Trump's policies: from disbelief to denial

Text in which the author advocates ideas and draws conclusions based on his or her interpretation of facts and data

After the initial stupor caused by the US trade offensive , the global economy has entered a strange period of decoupling between the perception of uncertainty and data that reveal a certain resilience. In Spain, too, the persistently healthy economic momentum contrasts with the succession of external shocks and the vicissitudes of national politics. This sense of immunity, however, cannot last indefinitely.
For now, the markets are optimistic, given that stock markets have completely erased their losses following "Liberation Day." The Nasdaq has risen almost 7% so far this year, the Euro Stoxx 50 has risen 12%, and the Ibex 35 has risen a staggering 22%. In other words, savers are incredulous at the incendiary (and reversible) statements of President Donald Trump, considering that the US economy can withstand both a 10% tariff and a 25% increase in public debt, which is what is anticipated following the approval of the Republican administration's "beautiful" tax reform . Markets are also betting on interest rate cuts, especially when there is a change at the head of the Federal Reserve. And they are also betting on a manageable impact of the trade war on this side of the Atlantic.
This perception is also supported by the most recent macroeconomic data, which are consistent with a 0.6% GDP growth in the US in the second quarter, according to the GDPnow indicator, and in the eurozone, according to the PMI indicator, as well as in Spain (0.5%, according to Funcas).
Given these encouraging signs, it's worth noting two factors of vulnerability. First, the impact of tariffs on international trade is imminent: stockpiling by companies, or early shipments to the US, have mitigated the impact of trade restrictions. But these practices only provide temporary remedies: over time, trade will inevitably suffer from the trade war, even in the favorable scenario of a general surcharge of no more than 10% on European products, and somewhat higher in the case of automobiles, steel, aluminum, and some agricultural products.
Second, markets do not seem to have absorbed the inherent inconsistency of US economic policy. On the one hand, tariffs generate distrust among investors, as protectionism raises production costs, disrupts supply chains, and ultimately erodes productive potential. On the other hand, the US needs these same investors to finance an already rampant public deficit that will worsen with tax cuts. In other words, Trump's economic policy generates further imbalances while undermining investors' incentives to continue financing them.
The appreciation of the euro, a currency that has begun to act as a safe haven, could be a collateral victim of this contradiction. While the single currency has already appreciated, the adjustment could be greater as protectionist threats materialize. As many other currencies, including the yuan itself, tend to move in step with the dollar, the euro's appreciation will have a global impact and could be a much more costly factor for exporters than the tariffs themselves.

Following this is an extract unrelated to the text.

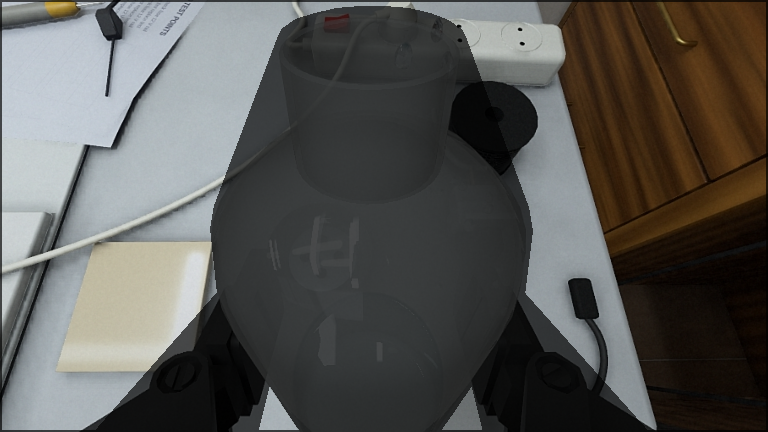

Fortunately, the Spanish economy is relatively unaffected by both the escalation of tariffs and the consequences of the euro's appreciation against other currencies. This is because our trade flows primarily to the eurozone, with which we maintain a solid surplus. Given what is initially a favorable situation, however, the obstacle stems from the limited room for maneuver in our economic policy, with budgets prorogued indefinitely and a limited capacity to reach consensus on significant reforms or measures to offset the adversities of the international situation.
The single European currency was trading around $1.17 on Friday, 13% higher than the levels seen at the beginning of the year. The euro has also tended to appreciate against other currencies, such as the Chinese yuan (10.5%), making exports less competitive. The euro's appreciation is therefore almost universal and reflects an adjustment in capital movements, particularly in relation to portfolio investment, which has accelerated following the imposition of trade restrictions by the Trump administration in early April.